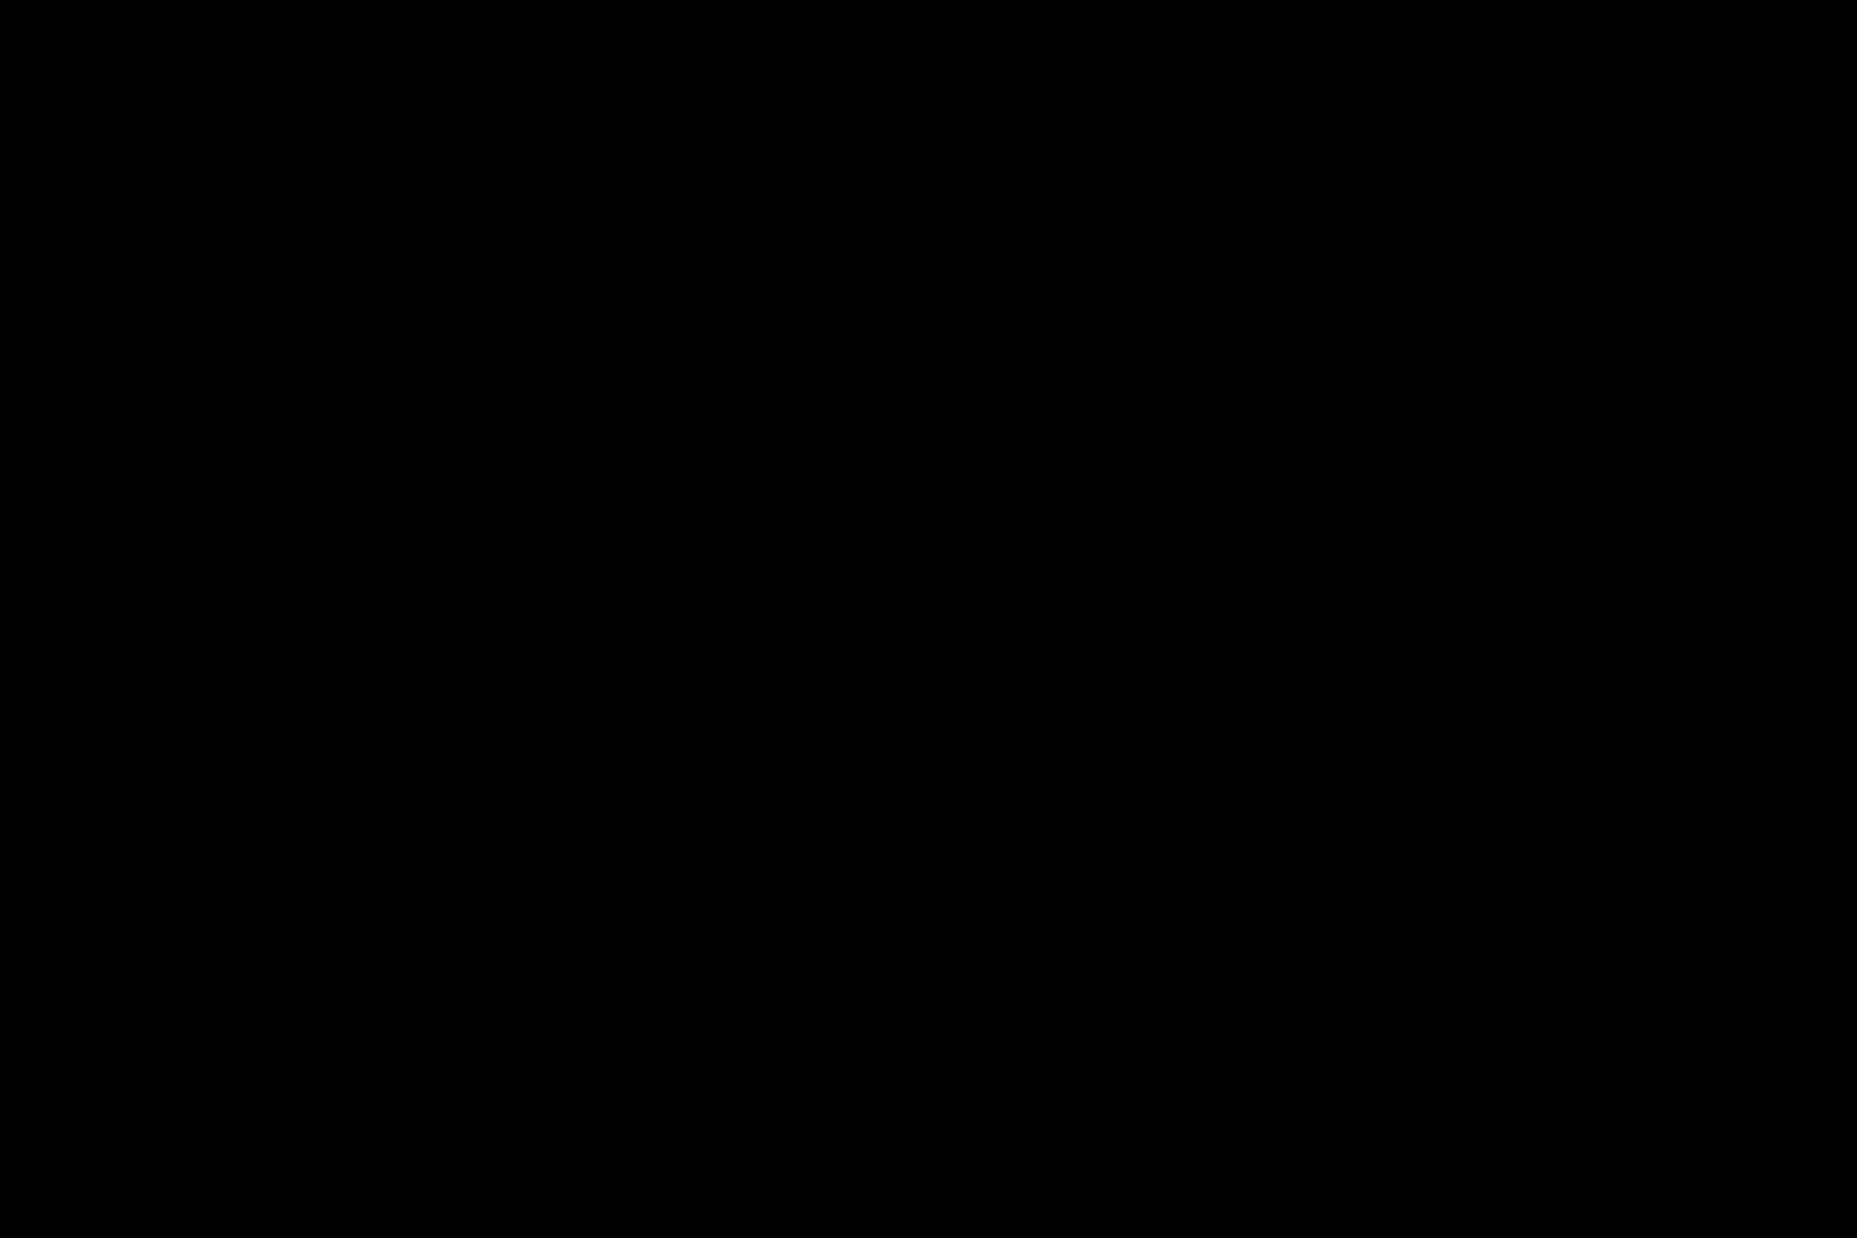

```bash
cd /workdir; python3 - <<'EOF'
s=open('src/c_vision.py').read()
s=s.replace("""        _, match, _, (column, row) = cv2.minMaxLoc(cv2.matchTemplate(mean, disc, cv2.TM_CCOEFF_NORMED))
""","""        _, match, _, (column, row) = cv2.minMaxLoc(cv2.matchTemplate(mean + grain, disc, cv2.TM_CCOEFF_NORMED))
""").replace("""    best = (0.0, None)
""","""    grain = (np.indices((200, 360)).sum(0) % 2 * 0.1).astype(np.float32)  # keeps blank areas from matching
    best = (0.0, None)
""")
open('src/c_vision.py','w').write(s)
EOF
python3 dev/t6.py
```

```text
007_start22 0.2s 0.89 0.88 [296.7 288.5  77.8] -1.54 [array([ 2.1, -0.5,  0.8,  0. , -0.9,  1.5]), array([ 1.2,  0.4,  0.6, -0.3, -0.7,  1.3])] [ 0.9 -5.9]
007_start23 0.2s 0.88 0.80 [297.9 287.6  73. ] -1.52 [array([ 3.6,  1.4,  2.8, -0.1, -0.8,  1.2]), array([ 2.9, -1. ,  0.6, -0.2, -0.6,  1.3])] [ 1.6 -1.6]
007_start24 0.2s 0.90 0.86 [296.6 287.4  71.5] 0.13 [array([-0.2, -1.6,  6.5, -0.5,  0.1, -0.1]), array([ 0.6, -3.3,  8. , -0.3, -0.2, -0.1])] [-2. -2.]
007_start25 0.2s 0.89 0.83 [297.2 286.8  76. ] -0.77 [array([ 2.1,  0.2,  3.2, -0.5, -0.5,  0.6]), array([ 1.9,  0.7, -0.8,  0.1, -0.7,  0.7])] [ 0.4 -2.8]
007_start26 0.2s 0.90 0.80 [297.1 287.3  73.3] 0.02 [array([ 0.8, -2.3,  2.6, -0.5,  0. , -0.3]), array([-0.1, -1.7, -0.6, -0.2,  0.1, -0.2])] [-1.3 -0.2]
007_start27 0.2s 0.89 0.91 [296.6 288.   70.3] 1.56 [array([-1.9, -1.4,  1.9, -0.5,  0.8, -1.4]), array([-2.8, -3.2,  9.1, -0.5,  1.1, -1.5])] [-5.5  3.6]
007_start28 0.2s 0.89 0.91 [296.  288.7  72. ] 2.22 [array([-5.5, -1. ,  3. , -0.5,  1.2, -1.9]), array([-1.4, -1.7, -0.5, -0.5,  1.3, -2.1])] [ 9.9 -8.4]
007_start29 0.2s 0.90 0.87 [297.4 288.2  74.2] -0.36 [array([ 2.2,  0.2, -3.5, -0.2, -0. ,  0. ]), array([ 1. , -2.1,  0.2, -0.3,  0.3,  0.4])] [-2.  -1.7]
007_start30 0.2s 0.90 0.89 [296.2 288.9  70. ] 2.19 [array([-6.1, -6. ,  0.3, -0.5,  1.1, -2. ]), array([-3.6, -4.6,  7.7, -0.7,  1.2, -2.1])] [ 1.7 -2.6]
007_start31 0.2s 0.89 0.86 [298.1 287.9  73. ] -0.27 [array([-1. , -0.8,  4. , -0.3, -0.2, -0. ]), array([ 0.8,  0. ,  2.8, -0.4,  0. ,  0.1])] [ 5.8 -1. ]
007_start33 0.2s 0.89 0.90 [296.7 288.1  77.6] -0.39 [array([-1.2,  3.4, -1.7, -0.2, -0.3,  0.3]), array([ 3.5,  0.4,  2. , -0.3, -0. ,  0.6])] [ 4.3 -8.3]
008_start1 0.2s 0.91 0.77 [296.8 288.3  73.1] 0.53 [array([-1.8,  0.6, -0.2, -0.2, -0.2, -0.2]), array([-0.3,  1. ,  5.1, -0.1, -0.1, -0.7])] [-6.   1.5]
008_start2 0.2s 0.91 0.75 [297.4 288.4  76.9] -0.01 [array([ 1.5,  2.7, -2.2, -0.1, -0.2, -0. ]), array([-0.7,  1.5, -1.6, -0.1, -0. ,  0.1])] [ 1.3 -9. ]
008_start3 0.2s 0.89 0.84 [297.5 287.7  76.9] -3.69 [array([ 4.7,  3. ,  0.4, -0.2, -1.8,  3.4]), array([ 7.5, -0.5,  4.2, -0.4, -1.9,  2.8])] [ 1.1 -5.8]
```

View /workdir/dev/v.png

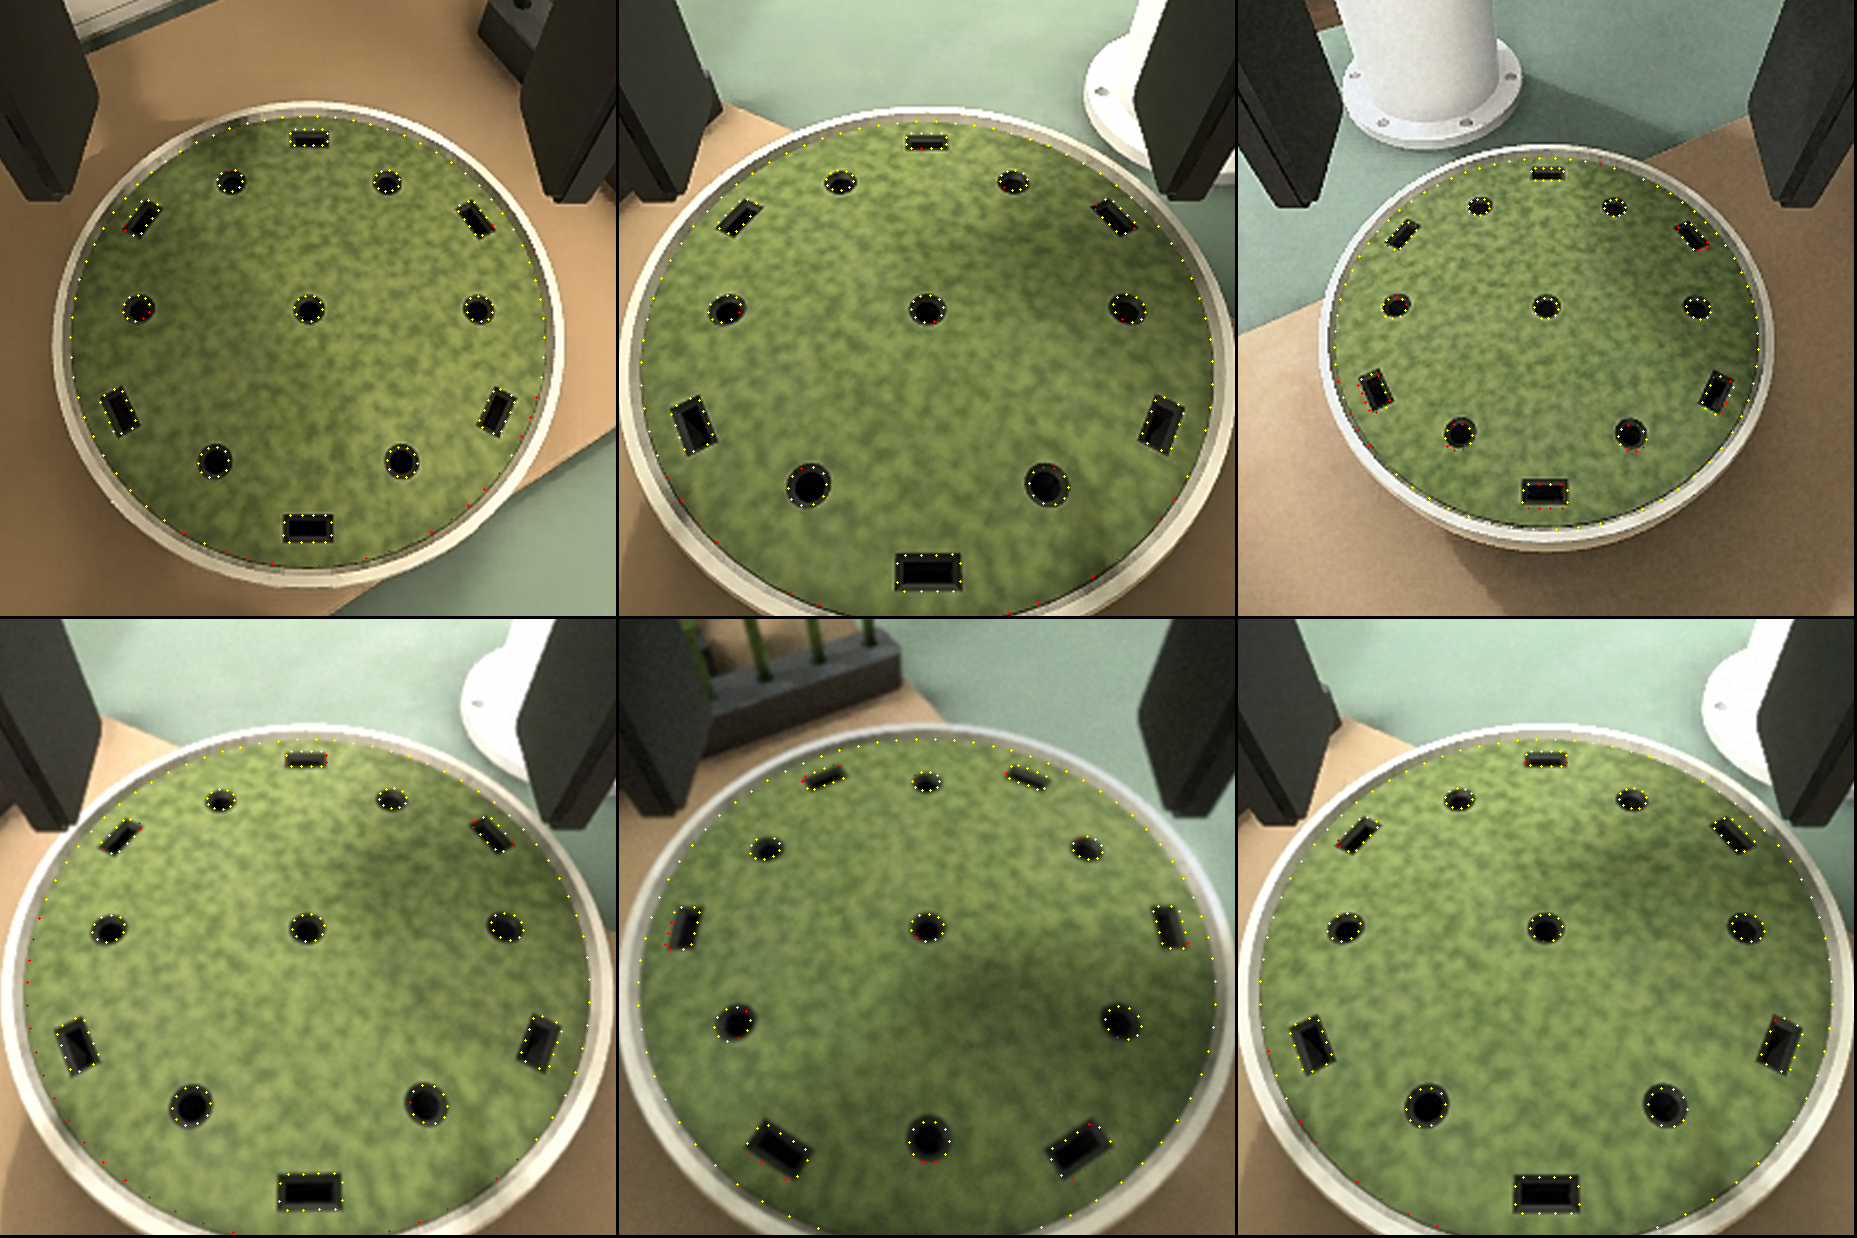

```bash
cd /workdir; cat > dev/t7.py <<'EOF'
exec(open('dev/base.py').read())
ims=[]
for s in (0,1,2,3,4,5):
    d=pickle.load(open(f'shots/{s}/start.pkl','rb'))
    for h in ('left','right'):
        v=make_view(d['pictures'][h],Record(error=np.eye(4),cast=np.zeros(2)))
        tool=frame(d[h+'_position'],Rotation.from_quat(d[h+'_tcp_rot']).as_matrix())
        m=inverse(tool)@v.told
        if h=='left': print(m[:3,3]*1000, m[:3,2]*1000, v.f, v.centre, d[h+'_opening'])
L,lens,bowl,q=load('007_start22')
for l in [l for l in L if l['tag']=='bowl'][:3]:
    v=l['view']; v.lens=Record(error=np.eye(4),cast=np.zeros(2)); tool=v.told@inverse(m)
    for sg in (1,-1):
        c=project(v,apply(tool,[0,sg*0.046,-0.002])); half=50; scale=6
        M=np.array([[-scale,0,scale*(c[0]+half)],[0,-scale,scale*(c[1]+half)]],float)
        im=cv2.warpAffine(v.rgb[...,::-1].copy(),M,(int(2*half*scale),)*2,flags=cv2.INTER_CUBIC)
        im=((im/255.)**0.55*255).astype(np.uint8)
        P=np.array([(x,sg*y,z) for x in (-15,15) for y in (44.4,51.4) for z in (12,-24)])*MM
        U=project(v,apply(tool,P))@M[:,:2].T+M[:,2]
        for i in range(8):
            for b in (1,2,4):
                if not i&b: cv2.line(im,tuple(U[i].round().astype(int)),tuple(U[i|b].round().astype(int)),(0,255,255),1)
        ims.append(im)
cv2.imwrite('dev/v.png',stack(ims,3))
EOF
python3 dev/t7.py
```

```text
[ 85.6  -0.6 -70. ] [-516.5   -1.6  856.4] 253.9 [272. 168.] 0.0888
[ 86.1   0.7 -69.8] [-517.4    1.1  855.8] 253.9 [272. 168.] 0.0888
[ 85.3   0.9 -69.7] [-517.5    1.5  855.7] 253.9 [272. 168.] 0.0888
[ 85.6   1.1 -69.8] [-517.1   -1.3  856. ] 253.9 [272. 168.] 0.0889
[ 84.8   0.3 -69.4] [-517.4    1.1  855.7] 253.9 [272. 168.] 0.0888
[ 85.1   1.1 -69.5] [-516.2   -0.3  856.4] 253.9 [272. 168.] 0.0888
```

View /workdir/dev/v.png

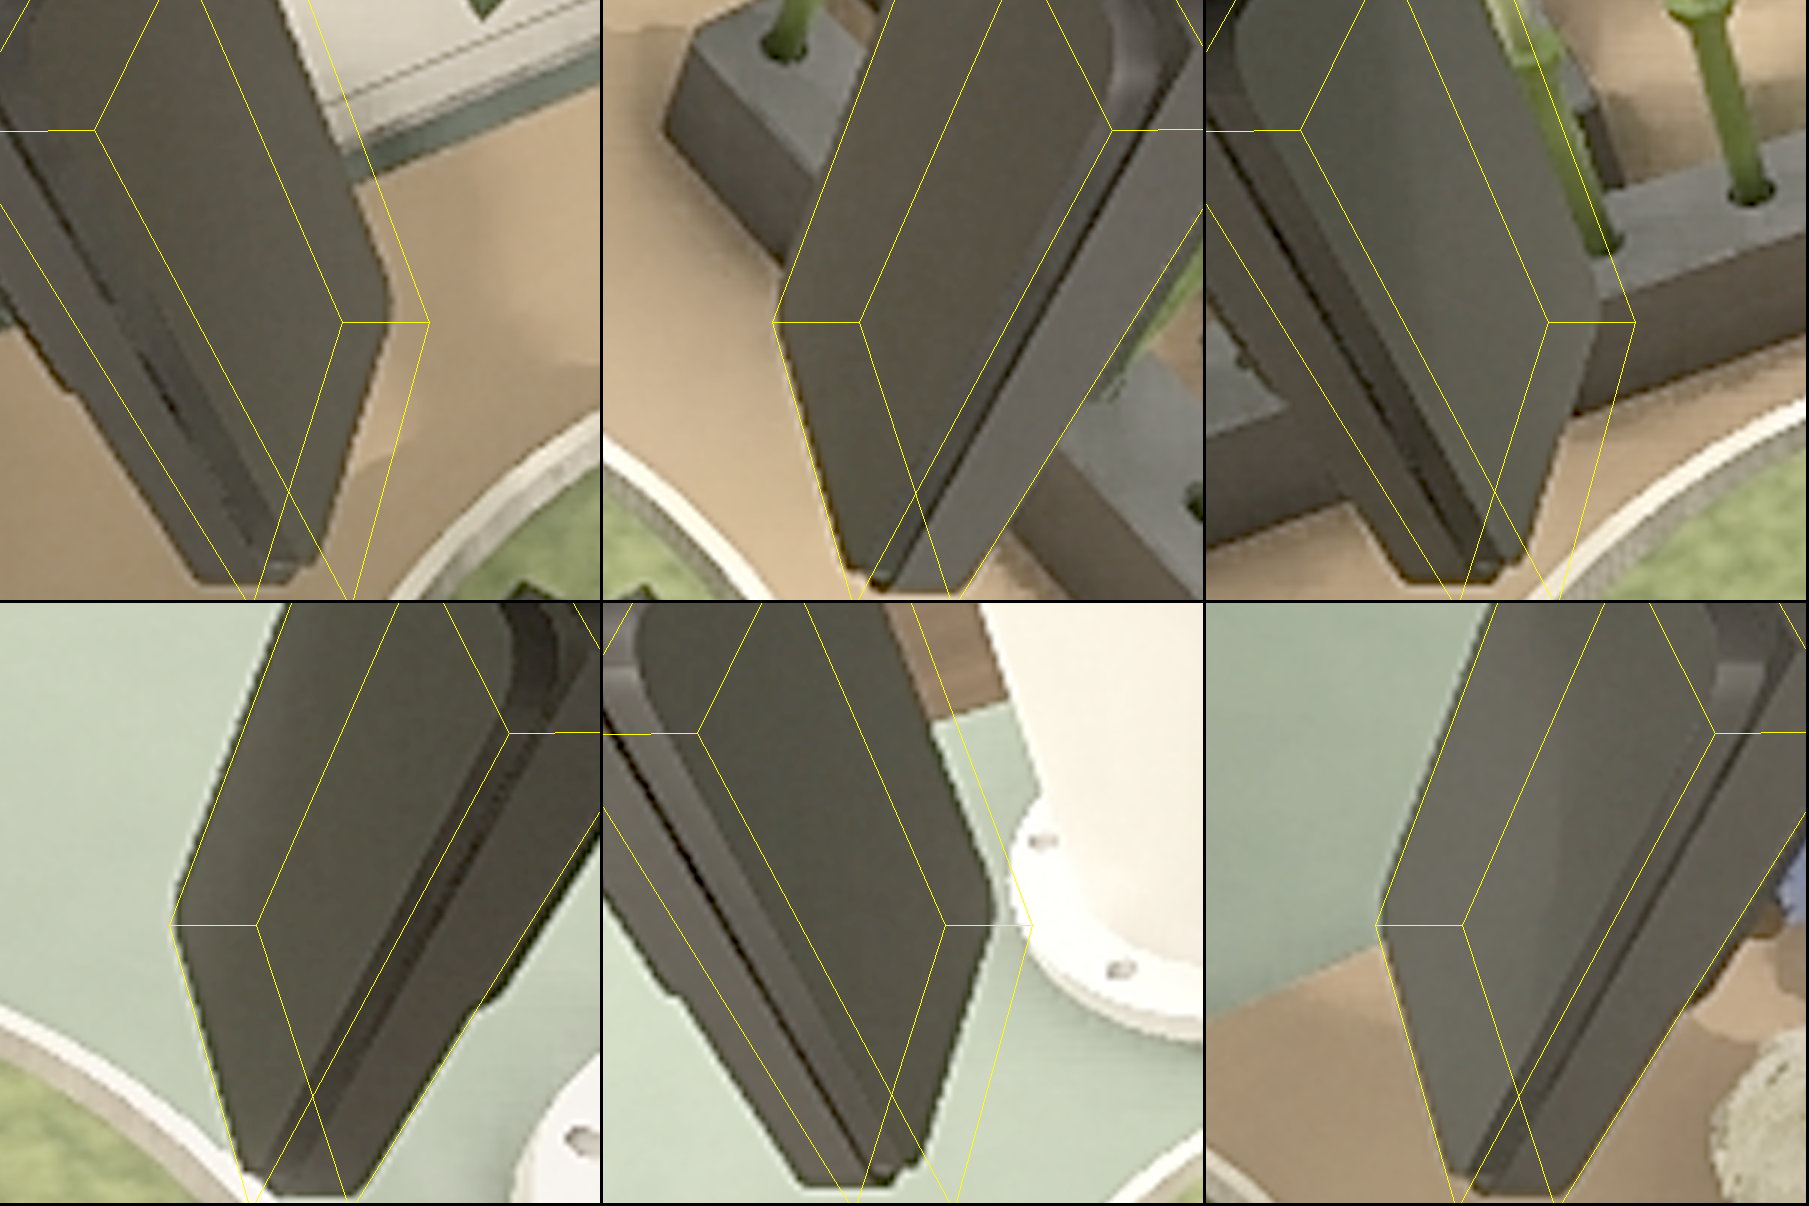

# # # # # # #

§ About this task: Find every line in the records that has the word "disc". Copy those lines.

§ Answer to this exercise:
s=s.replace("""        _, match, _, (column, row) = cv2.minMaxLoc(cv2.matchTemplate(mean, disc, cv2.TM_CCOEFF_NORMED))
""","""        _, match, _, (column, row) = cv2.minMaxLoc(cv2.matchTemplate(mean + grain, disc, cv2.TM_CCOEFF_NORMED))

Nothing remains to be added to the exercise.